Надо подчеркнуть, что иллюзия, которая, кажется, тут имеет место, так необходима, что самое изощренное или лучше всего обдуманное замечание не сумеет от нее уклониться. "Когда я ем слывущее вкусным блюдо, - пишет Бергсон, - то его название, вобравшее в себя общую похвалу, становится между моим ощущением и моим сознанием. Мне может показаться, что вкус блюда мне нравится, хотя достаточно слабого напряжения внимания, чтобы убедиться в обратном". Но мне трудно увидеть здесь больше, чем игру слов. Если я признаю, что ортолан вкусен, то мое одобрение достается самой птице, именующейся ортоланом. Если же, наоборот, я одобряю слово ортолан, то я могу найти его прелестным или звучным; я не собираюсь его есть.

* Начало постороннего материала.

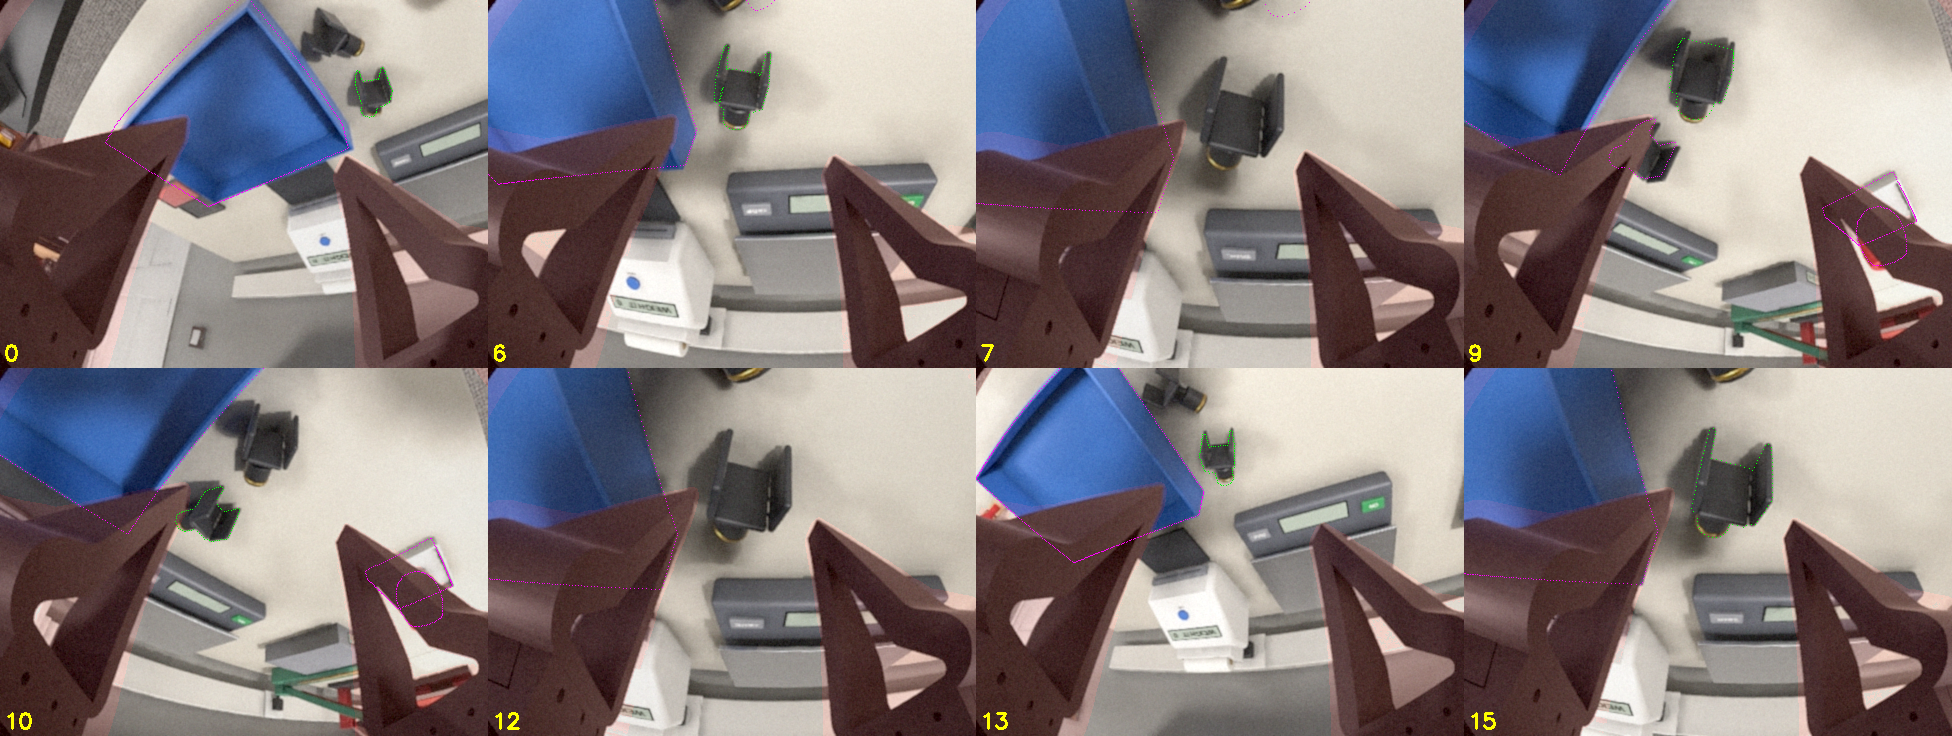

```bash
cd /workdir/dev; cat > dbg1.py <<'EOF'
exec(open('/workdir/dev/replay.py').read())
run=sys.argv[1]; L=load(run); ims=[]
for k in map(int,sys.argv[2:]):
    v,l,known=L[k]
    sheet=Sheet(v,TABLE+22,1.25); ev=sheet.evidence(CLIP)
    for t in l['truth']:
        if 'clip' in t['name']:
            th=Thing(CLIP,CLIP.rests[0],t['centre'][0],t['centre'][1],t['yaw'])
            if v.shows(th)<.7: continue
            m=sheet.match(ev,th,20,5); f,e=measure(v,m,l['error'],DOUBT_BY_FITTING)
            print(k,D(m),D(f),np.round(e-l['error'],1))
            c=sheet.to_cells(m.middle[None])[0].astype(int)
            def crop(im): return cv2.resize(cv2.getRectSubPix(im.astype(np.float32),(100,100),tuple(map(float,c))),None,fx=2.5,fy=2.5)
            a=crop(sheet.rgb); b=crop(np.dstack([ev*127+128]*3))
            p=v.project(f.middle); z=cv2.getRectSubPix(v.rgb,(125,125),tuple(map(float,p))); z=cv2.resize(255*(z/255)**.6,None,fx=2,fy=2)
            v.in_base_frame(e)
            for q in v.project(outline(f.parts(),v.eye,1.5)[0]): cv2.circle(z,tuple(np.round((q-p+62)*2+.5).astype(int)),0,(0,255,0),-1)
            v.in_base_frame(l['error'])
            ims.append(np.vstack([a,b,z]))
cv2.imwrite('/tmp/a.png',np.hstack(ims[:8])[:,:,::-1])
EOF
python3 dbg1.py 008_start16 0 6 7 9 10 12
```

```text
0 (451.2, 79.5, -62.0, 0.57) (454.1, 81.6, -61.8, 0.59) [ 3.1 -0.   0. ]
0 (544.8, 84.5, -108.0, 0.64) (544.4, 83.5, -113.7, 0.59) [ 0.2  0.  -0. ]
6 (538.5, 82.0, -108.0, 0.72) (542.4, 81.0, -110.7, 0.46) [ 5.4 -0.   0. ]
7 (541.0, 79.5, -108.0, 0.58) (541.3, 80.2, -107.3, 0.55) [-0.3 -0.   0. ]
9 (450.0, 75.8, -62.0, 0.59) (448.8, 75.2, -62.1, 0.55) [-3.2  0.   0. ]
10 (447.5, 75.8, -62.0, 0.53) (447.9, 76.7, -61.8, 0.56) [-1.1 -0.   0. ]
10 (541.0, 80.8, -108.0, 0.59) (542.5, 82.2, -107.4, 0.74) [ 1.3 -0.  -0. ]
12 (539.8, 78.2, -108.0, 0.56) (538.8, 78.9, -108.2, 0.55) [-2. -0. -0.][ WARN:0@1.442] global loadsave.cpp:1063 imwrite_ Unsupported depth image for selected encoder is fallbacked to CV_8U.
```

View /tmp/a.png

Я, разумеется, не упрекаю нашу критическую мысль в том, что она с самого начала ставит самый главный вопрос. Чем еще можно заинтересоваться, как не самым главным, если ты не считаешь себя неудачником? Но мне необходимо упрекнуть ее в том, что она неосмотрительно и бездоказательно набрасывается на это главное, беспечно разглагольствует о нем и, боюсь, пользуется, чтобы вырвать у меня преждевременное согласие, тем нетерпением и беспокойством, которое вызывает у меня его наличие: кто не помчался бы на помощь насилуемой мысли? Кто между тем станет разбираться, действительно ли ее насилуют? Бывают такие отвратительные преступления, что само сомнение в виновности обвиняемого сразу становится подозрительным, - словно ужас, преступлением внушаемый, должен в данном случае препятствовать всякому разбирательству, - и сохранение свободомыслия навлекает подозрение в аморальности. Так и с суждением, которое я здесь рассматриваю. Оно, вне сомнения, непринужденно и бездоказательно, оно без разбора выносит приговор множеству невинных. А все потому, что подвергает нас, чтобы заставить признать себя, своеобразному шантажу. Словно мы заодно с ним, и оно шепотом напоминает нам о том, что мы повязаны неведомо каким трупом. Мы уступаем, не дожидаясь доказательств. По-видимому, мы вынуждены подчиняться ему и впредь.